Bob Pianta is not dismayed by the challenges facing education and society at large. Now in his ninth year as dean of the Curry School of Education, Pianta believes a plentiful and rich resource has long gone untapped, and when released, could profoundly impact our communities and the world.
That resource is America's youth.
"We are surrounded by young people with energy and talent, a willingness to take risks, a desire to be engaged and involved, and droves of creativity, but we have done very little to provide the space to develop and channel that talent and energy," said Pianta. "With the right support from adults and society, young people will do incredible things."

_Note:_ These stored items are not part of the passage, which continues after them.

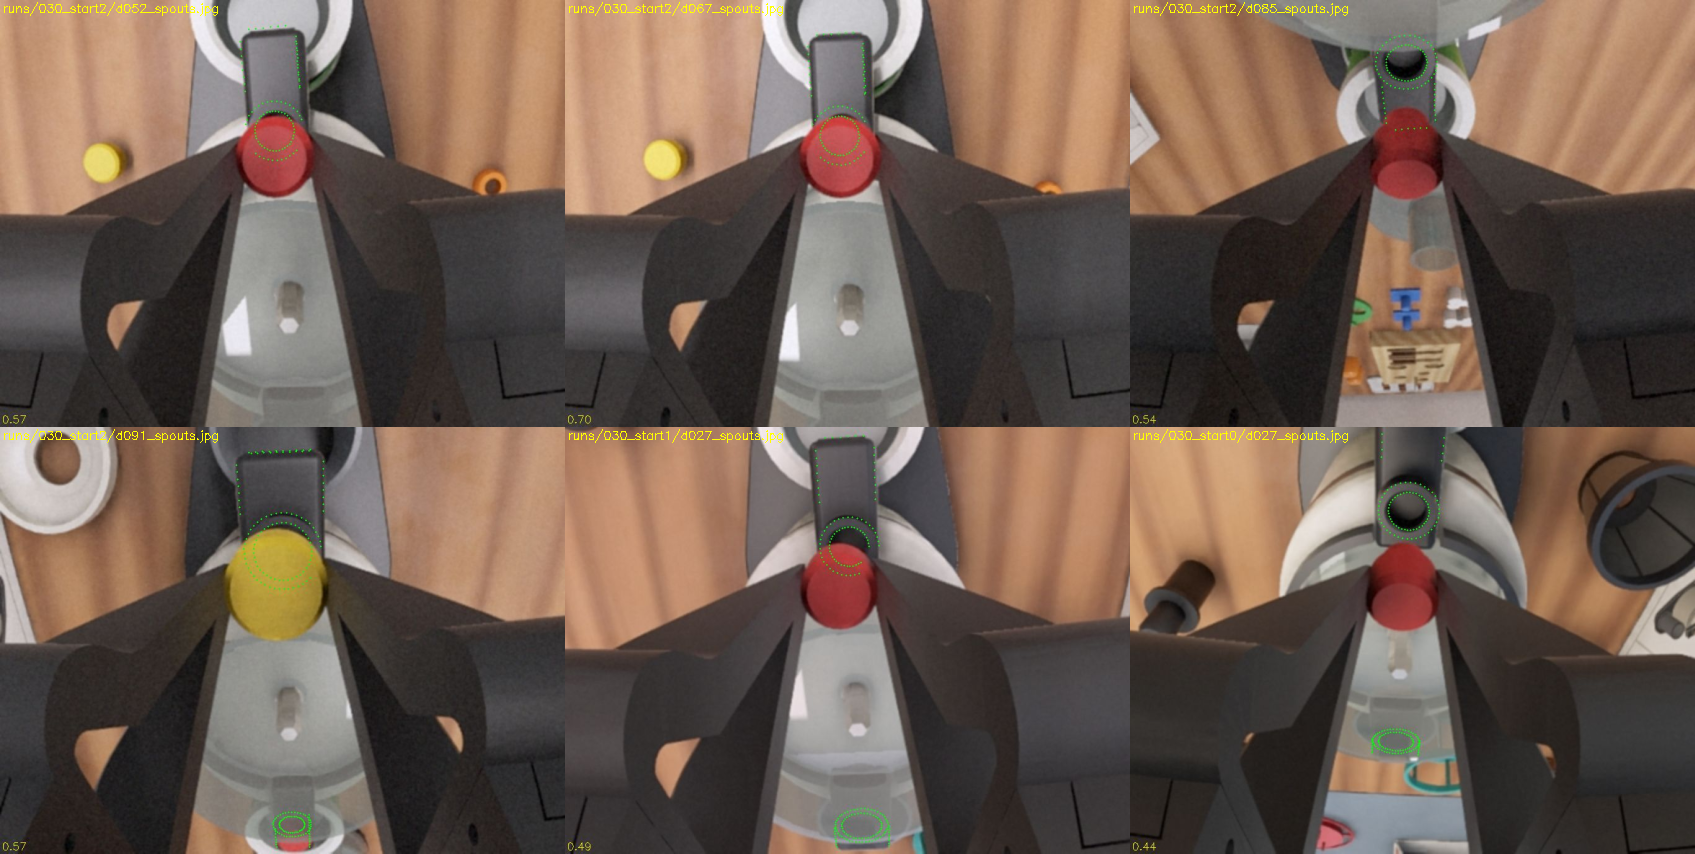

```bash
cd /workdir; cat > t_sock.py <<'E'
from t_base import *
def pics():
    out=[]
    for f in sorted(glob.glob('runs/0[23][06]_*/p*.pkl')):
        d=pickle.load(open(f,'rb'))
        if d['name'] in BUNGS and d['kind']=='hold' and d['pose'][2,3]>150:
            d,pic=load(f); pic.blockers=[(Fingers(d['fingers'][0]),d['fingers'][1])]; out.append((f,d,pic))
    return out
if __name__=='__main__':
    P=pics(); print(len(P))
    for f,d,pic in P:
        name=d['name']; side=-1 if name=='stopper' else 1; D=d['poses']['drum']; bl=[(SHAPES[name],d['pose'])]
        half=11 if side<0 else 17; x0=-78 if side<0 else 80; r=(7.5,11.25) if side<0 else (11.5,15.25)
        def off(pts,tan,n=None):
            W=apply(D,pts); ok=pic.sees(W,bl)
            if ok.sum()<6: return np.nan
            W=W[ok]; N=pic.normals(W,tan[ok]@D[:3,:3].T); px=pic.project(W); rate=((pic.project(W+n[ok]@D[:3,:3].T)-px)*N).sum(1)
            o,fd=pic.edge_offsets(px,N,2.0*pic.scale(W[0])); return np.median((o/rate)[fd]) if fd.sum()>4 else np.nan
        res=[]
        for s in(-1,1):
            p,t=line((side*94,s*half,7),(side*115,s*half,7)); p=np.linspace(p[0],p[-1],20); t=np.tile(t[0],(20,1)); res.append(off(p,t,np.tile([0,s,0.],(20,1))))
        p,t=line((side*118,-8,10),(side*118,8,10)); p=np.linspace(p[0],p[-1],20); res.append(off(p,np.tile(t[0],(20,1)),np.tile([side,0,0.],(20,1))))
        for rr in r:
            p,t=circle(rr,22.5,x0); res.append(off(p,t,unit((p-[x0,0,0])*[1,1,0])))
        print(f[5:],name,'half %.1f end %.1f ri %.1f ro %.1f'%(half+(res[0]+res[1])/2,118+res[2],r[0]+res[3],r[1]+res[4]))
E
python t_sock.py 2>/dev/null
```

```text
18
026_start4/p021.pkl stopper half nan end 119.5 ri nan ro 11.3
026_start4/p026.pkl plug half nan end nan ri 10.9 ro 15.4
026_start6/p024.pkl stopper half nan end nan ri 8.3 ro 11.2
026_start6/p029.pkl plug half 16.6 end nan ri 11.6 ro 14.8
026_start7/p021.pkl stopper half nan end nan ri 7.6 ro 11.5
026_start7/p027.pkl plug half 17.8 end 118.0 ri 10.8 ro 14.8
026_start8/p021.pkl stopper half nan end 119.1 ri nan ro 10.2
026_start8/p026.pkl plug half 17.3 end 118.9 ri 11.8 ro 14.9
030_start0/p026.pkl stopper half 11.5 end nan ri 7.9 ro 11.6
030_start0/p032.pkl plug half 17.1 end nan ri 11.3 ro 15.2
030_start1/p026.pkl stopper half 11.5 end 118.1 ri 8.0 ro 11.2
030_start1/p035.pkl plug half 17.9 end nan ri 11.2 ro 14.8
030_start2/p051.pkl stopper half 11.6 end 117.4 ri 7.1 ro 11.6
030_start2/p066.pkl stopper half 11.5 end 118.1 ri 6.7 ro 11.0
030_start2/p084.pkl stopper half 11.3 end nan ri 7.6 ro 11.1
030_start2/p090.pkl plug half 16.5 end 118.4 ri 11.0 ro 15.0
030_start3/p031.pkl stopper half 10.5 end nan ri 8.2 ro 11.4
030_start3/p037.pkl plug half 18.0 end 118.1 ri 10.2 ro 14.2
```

Q: What kind of potential do you see?
A: Teenagers and young twenty-somethings have the eagerness and the capacity to take on some of our nation's greatest challenges: public education, a productive economy, environmental degradation, massive inequality, and a rapidly aging population. All of these will require the creativity, commitment, and decision-making talents of today's youth.
And we know they are capable. The capacity of youth to tackle significant problems is on display in the Black Lives Matter movement, in the High Tech High charter school system, and in teen-led TED talks on topics ranging from human rights to nuclear fusion. When educators and civic leaders give teens interesting, challenging and relevant problems to solve, they rise to the occasion.
It's a mistake and a missed opportunity to view the teenage years as a kind of threat that must be contained, or as a stage of life to be tolerated until a more productive or useful time arrives.
Q: What prevents this kind of potential from being realized?
A: As adults, we have created a system that at best treats youth as incomplete, and at worst as threats. Teens' assets don't fit neatly into our system, so we often don't recognize what they can accomplish. For example, what many see as the "risky behavior" of youth, I believe, is the creativity and energy that makes them innovators. They are square pegs in the systems of round holes created by adults.
Q: What is the impact of that disconnect on youth?
A: Contrast the promise of youth with the staggering loss of their human capital — near-record dropout and unemployment rates; 50 percent say school, including college, is irrelevant; almost half of teens show health and mental health problems.
Middle schools in America are a great example of our utter failure to design environments based on what we know of the development of the average 13 year old. Our system tells them to sit in desks and memorize facts all day. And when young people signal their dissatisfaction with this sort of treatment, our schools respond by reinforcing the "round hole" that created this in the first place — zero tolerance for what we describe as misbehavior; referrals for medication; or routing youth to special education services. At worst, we funnel them into the justice system.
Q: What is the Curry School doing to champion youth as assets?
A: For years, Youth-Nex, our research center focused on positive youth development, has led the way for UVA faculty and researchers to identify the connections and disconnections between education and human development. We know that if we can synchronize how to educate youth with what we now understand about how youth learn and develop, they will flourish. The upside of this effort is tremendous and touches on scientific progress as well as social change.
Our work going forward is to continue bringing together researchers from a wide variety of fields in education and human development, as well as others such as neuroscience and cultural studies. It is this whole university effort that can make a transformative difference. Once we gather the knowledge that surrounds youth as assets, that knowledge needs to be applied in places it can matter, through work on policy, programs, and education.
If we get this right, it's transformative for society and for youth. Then, just watch what they will accomplish. That excites me the most.